Holding a QA-Focused Retrospective to Build Better Software
Is quality assurance important to your product? How about to your brand? If the answer is yes—and I hope it is—then perhaps it’s time to think about offering your QAs the spotlight at the retrospective table.
What’s the definition of a retrospective? A retrospective is a look back at past events. Only here, we’re not reviewing Bowie’s discography or the evolution of engineering. Retrospectives play a very important role in agile software development. At the end of every iteration a retrospective is held to review what worked, what didn’t, and brainstorm solutions to improve.
We know that the best work—in any industry—is done when all stakeholders feel valued, and when teams recognize the unique contributions that cross-functional perspectives bring to the table. That’s one reason including a QA spotlight in your retros, or holding a QA focused retro, offers maximum ROI for time spent.
The Benefits of a QA-Focused Retro
Include a QA spotlight in your retrospectives to:
- Solidify relationships with designers and engineers and reinforce the idea that everyone is working toward the same goal.
- Empower QA team members to understand how their specific contributions impact product launches.
- Reduce or eliminate the typical us-vs-them paradigm set up by ‘bug-count’ metrics or ‘throwing the issue over the wall’.
Hold a QA focused retrospective to:
- Surface feedback previously unavailable to development.
- Help product managers and developers to ‘un-silo’ and look at software from the Quality perspective.
- Understand product development in a practical way. QA engineers are the team members with the most practical experience in how software actually performs. They know the ins-and-outs of user experience, where ‘gotchas’ typically lie, and where and how to look for defects. In short, they’ve been there and done that in more than theory.
- Promote mindfulness and accountability—of all team members.
Tips for Running a QA-Focused Retrospective
So, you’re ready to include a QA spotlight in your retrospectives, or to hold a QA-focused retro? Fantastic! Let’s discuss a few pointers for facilitating a productive retrospective.
We know typical meetings can be boring or seen as time better spent elsewhere. A retrospective is different. Here, the intent is less pontification and more a meeting of the minds. A retro isn’t a finger pointing exercise, or an audience held captive by only the most vocal team members. Rather, this is a collaborative process of thought-sharing, knowledge-broadening, and problem-solving.
General considerations:
- Everyone has a voice – don’t let the squeakiest wheel monopolize the floor
- Break up project silos when possible – the point of a retrospective is to encourage cross-functional insight and collaboration
- Always provide a safe space for all members to reflect and discuss – frame area specific roadblocks or issues as “how can we help?” rather than “whose fault is it?”

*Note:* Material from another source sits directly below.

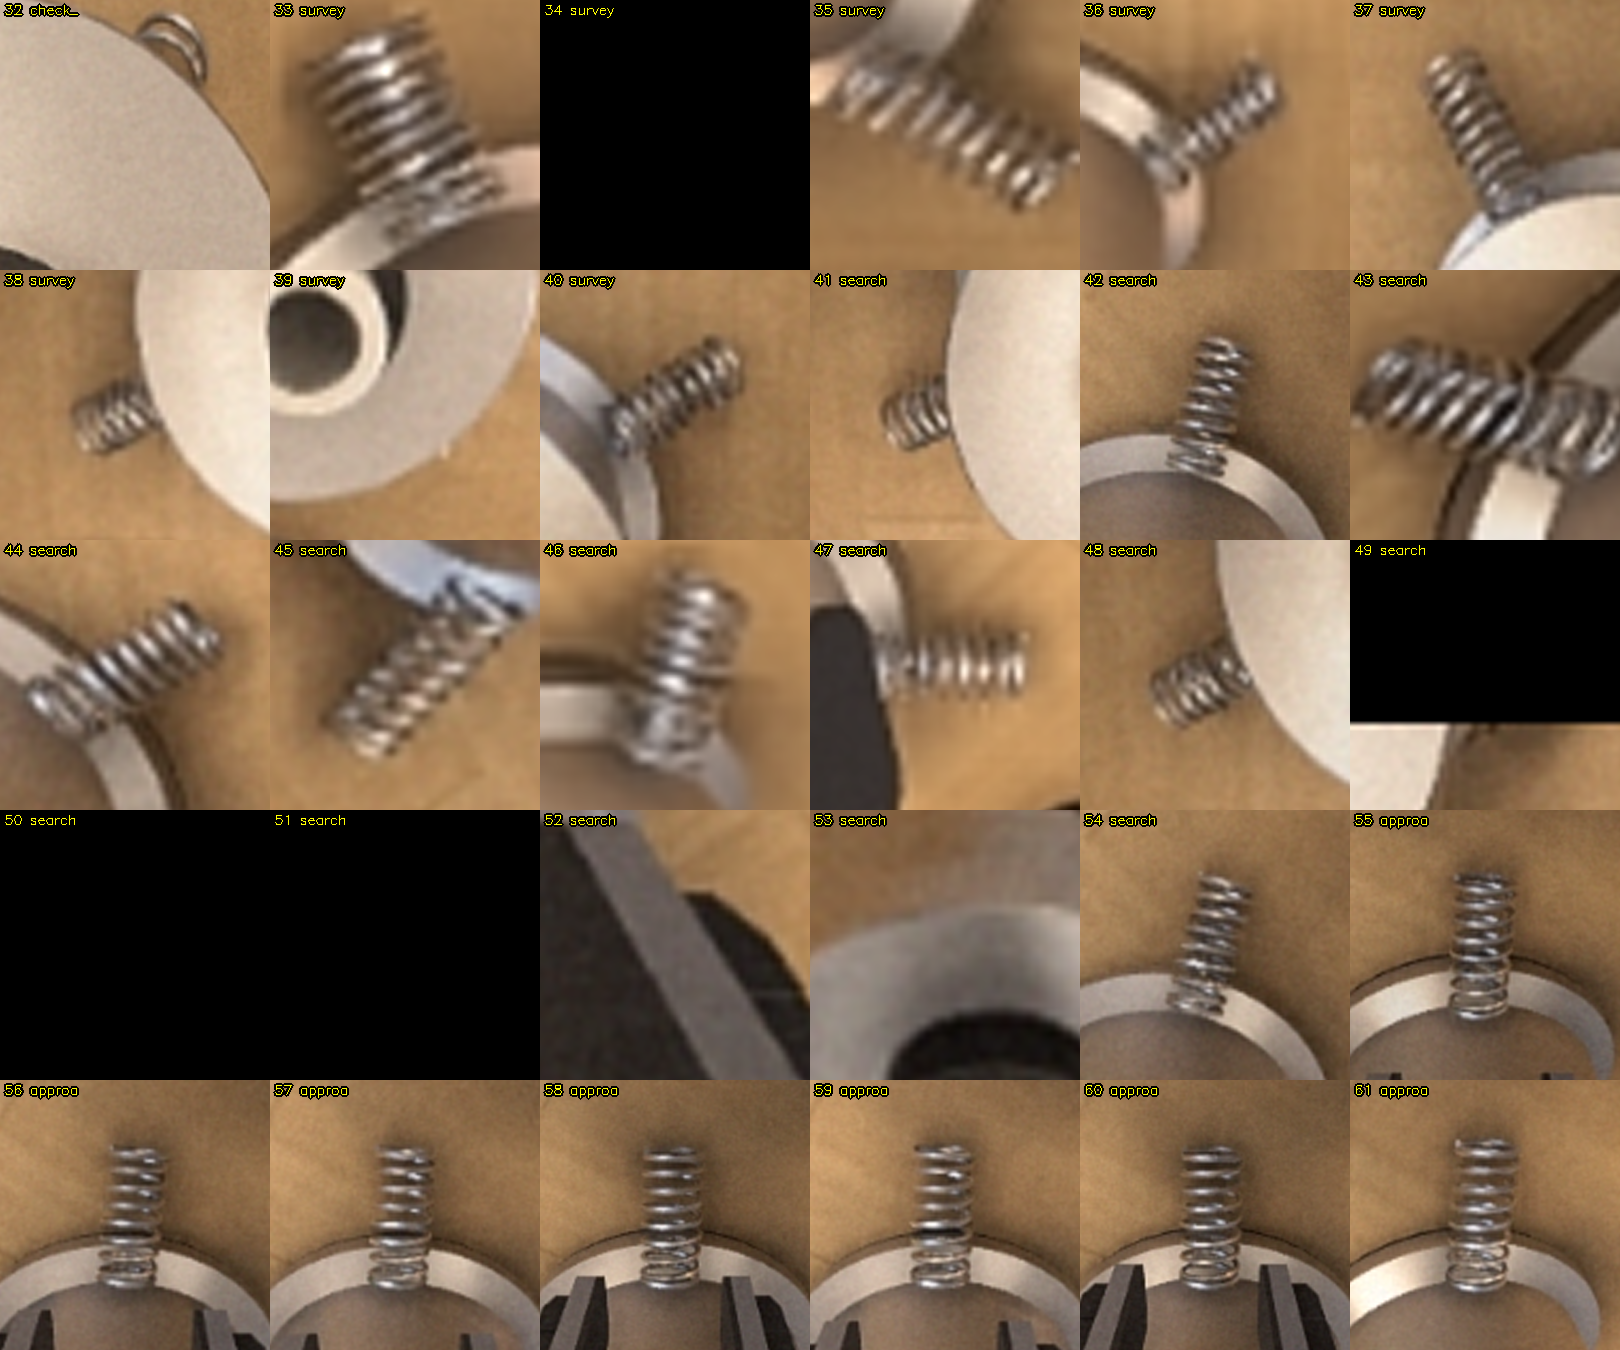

- Use activities to encourage participation – we’re human and we like to have fun
Methods and Activities to Focus A Retrospective
First, set the rules of engagement:
- Don’t make it personal; don’t take it personally.
- All opinions are valid.
- Set a retrospective boundary: is it the last sprint, quarter, or project?
- Recognize not everything can be fixed at once.
- Focus on immediate actionables and an improvement mindset.
Second, map out your retrospective game plan. Here are some ideas:
Method: Happy/Puzzled/Sad
Use this when you want to know how your teams felt, rather than what happened. This is a great way to see where silo related tensions lie, and to find out what’s really ‘bugging’ your team.
- Give teams sticky notes to jot down the things that made them happy, confused, or sad/angry. On the sticky they should briefly describe the issue then draw the corresponding smiley face. Afterwards, use a whiteboard or the wall to group stickies with the same category smiley faces and dot-vote to prioritize issues. (Hint: limit each person to three votes, and don’t allow double-dotting).
Method: Hypothesis
Use this when you want teams to collaborate on solutions. Again, ask everyone to compose one sticky note on their priority issue, then group and dot-vote. (Hint: do one 10-minute round of individual issue brainstorming, then after voting combine members into cross-functional teams to build a hypothesis. Hypothesis can then be dot-voted to provide an action step for the current retrospective).
- We hypothesize by <implementing this>
- We will <improve on this problem>
- Which will <benefits>
- As measured by <measurements>
Method: The 4Ls
Best for a longer retrospective where sufficient time can be devoted to each question. Have participants answer the following (one per sticky note) then group per category. Discuss each answer as a whole.
- What did you like?
- What was lacking?
- What did you learn?
- What do you long for going forward?
Agile Retrospective Recap
Retrospectives are a fantastic way to encourage cross-functional collaboration, understanding, and problem-solving. However, these benefits arise only when all members feel valued, and diversity of experience is appreciated. To make the most of your most valuable assets—your employees—try a QA-focused retrospective to gain valuable insight into your software development processes. Make sure that once an actionable is decided, clearly identify who is responsible for next steps. Create a Jira ticket, assign it in a Trello board, or do whatever it takes to communicate the outcome and next steps. Incremental steps lead to big strides forward!